O distanciamento entre os atores políticos e a sociedade é um tema recorrente. O argumento de que estes conhecem pouco o mundo real, o dia-a-dia das pessoas, as suas verdadeiras preocupações, dificuldades e esperanças é um dos temas mais batidos da democracia e arredores. E é com certeza na figura dos governantes que mais este problema parece fazer-se sentir. Aos ministros, por exemplo, parece fazer-lhes falta um banho de realidade que refresque as suas ideias sobre os diversos dossiers sob a sua tutela. Do alto dos seus gabinetes ministeriais, através dos vidros escurecidos do seu carro com motorista ou rodeados por bajuladores emplastrantes nas inaugurações, dificilmente um ministro tem um real contato com a realidade que governa. Conhece-a através dos relatórios que lhe são mostrados, recheados de análises swots, balance scorecards e outros que tais. Posto isto, será assim tão demagógico exigir-se que um governante conheça “ao vivo” o objeto das suas decisões?
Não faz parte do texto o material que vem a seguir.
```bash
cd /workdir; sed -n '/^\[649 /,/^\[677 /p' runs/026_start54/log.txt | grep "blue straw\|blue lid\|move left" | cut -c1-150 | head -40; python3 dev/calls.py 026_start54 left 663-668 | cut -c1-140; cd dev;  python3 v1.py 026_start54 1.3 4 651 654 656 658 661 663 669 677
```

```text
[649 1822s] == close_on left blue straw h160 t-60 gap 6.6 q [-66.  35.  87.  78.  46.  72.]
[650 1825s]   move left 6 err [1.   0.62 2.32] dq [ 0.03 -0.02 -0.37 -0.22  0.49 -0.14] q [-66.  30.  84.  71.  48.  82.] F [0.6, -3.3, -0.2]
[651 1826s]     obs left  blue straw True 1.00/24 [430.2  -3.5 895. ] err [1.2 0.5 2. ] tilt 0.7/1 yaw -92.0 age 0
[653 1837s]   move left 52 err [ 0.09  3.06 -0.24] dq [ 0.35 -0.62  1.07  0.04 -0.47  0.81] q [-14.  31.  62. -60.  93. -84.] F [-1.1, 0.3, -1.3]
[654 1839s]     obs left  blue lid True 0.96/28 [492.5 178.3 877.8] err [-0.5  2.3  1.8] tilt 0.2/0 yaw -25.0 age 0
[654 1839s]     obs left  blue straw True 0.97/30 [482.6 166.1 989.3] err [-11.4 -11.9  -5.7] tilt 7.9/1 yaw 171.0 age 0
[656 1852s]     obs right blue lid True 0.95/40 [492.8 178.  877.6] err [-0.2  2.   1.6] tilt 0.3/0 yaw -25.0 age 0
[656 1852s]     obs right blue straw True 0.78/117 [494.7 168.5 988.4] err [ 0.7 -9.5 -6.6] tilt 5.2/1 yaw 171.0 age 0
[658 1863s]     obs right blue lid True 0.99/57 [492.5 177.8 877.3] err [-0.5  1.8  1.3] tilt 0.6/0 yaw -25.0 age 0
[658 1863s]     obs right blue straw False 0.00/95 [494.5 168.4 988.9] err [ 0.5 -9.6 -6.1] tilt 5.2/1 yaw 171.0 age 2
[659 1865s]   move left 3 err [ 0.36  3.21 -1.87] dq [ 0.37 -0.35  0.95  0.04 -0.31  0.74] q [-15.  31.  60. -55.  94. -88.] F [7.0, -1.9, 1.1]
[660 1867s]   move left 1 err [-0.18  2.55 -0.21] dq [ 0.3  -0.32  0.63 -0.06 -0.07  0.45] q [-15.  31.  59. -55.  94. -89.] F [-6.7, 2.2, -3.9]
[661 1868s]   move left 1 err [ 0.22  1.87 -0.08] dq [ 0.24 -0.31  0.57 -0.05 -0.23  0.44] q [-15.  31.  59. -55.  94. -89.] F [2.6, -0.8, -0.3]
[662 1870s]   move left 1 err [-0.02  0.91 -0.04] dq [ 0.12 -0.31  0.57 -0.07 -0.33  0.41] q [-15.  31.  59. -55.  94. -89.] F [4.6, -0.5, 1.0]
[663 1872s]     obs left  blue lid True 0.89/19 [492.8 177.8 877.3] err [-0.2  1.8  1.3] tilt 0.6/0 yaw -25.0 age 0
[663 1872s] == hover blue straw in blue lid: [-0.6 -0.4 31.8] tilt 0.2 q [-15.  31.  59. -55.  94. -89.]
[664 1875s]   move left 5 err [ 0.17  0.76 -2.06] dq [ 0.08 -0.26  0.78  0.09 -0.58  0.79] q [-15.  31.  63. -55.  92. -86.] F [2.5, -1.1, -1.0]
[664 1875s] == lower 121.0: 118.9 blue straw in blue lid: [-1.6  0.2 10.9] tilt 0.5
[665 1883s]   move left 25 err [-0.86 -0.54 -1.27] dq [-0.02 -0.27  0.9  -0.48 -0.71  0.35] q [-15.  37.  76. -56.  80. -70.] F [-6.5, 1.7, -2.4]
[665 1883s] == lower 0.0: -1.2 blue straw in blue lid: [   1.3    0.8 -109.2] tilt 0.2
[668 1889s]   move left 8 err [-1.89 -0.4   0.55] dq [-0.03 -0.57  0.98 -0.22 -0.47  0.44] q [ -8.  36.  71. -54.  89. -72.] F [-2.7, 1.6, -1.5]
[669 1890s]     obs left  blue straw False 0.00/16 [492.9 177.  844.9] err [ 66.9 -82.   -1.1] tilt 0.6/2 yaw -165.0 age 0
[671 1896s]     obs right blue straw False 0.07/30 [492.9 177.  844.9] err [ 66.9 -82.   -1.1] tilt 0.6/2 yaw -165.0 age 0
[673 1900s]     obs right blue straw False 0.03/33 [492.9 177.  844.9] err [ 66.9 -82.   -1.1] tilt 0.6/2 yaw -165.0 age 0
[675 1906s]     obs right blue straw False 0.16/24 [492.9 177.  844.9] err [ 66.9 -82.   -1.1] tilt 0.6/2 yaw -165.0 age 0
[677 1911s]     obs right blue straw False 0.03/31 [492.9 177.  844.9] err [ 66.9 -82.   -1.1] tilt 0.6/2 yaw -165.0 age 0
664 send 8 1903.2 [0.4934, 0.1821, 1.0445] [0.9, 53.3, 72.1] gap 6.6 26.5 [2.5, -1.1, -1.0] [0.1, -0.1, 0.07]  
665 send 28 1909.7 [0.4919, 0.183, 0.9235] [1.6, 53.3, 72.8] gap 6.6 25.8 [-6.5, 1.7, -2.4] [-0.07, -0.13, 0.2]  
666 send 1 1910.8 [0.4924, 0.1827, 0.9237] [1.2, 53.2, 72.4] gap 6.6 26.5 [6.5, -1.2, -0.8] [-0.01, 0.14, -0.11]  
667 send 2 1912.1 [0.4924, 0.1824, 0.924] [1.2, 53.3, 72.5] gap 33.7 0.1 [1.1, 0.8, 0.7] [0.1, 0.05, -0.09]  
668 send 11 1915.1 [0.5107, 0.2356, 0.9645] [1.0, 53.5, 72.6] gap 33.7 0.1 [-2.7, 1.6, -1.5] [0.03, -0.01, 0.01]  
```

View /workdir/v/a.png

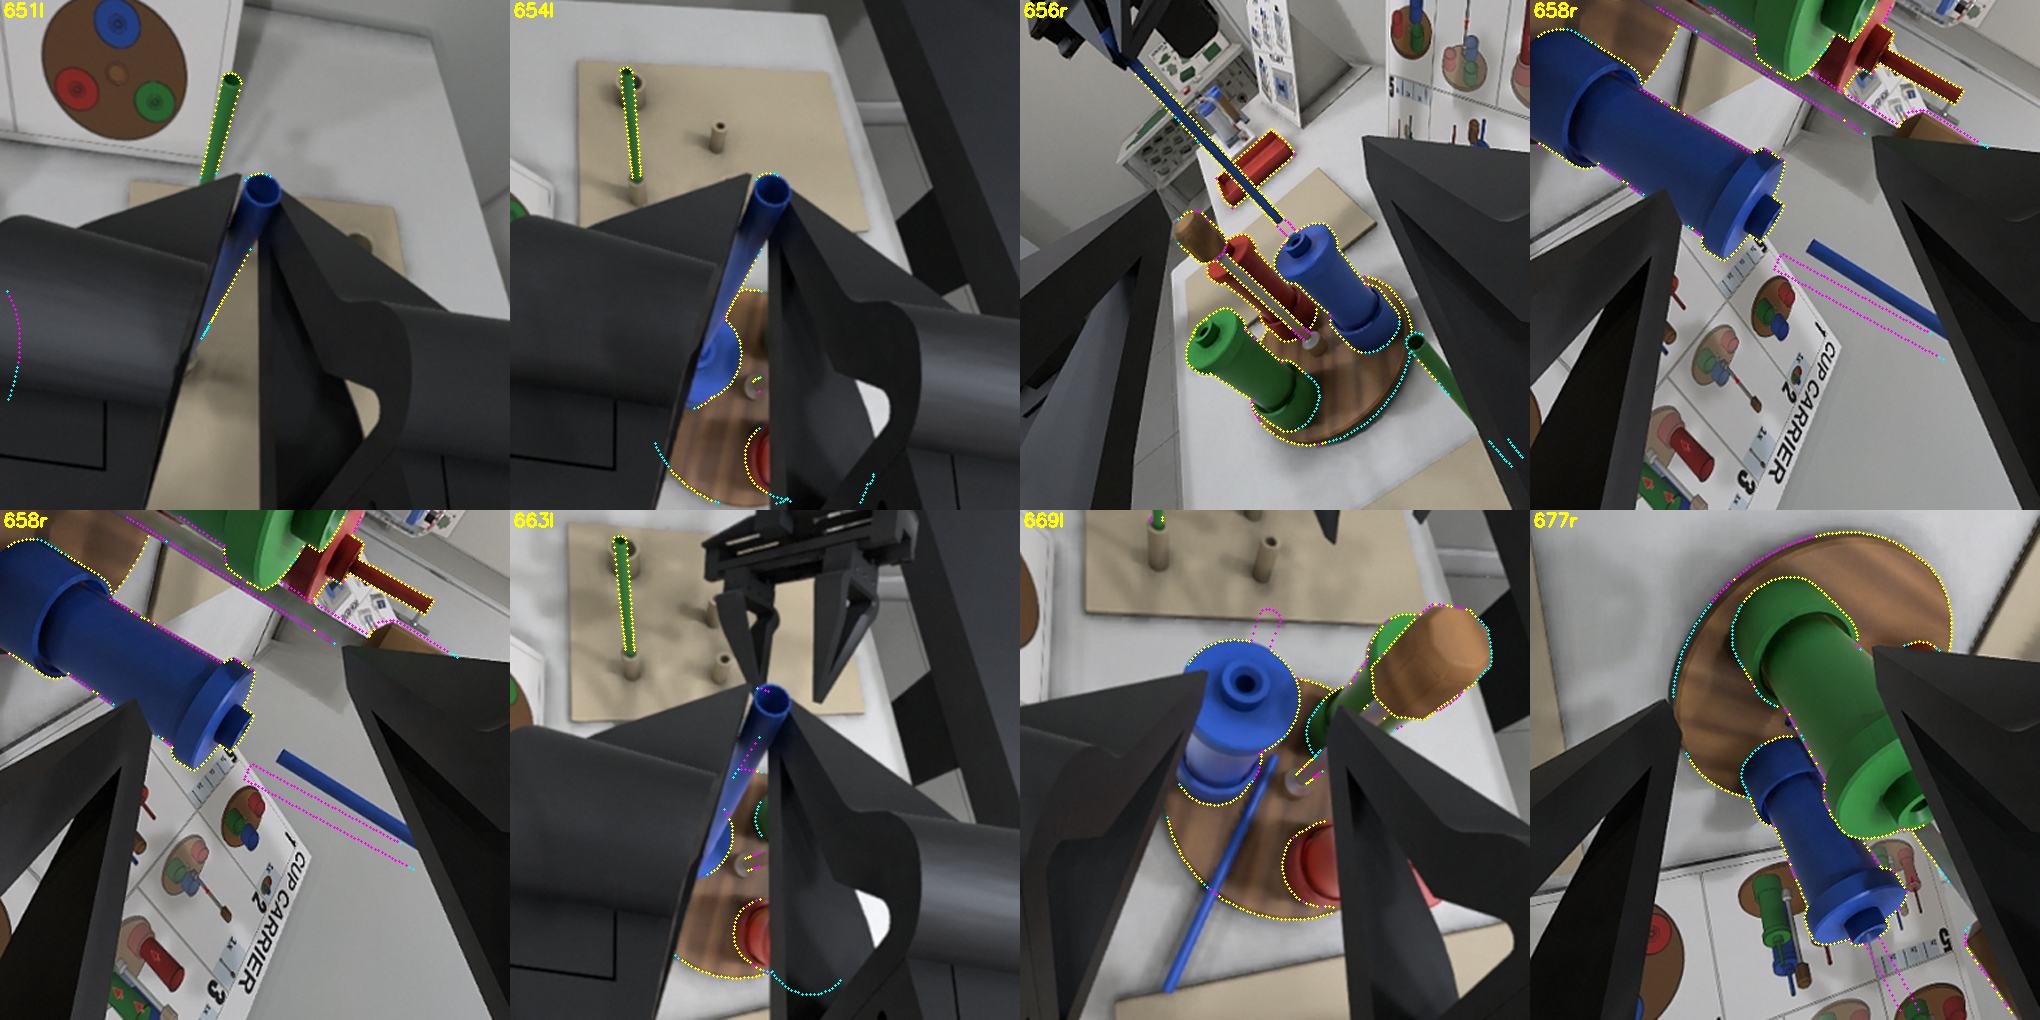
Vamos a um exemplo. Recentemente, tendo o contexto de austeridade como pano de fundo, sérios cortes foram feitos nos transportes públicos em Lisboa. Os passes aumentaram, carreiras de autocarros foram extintas e até os metros passaram a ser menos frequentes e começaram a andar com menos carruagens. Se o Álvaro andasse de transportes públicos, o que não deveria ser uma excentricidade para um governante que tutela a pasta dos transportes, rapidamente perceberia que a decisão da empresa por si tutelada tornou a vida dos seus utilizadores num inferno. O metro passou a andar constantemente sobrelotado, as pessoas empurram-se para conseguir entrar nas carruagens em hora de ponta e em determinada hora do dia possui a regularidade de um autocarro (o que não é normal para um meio de transporte que prossupõe uma frequência elevada).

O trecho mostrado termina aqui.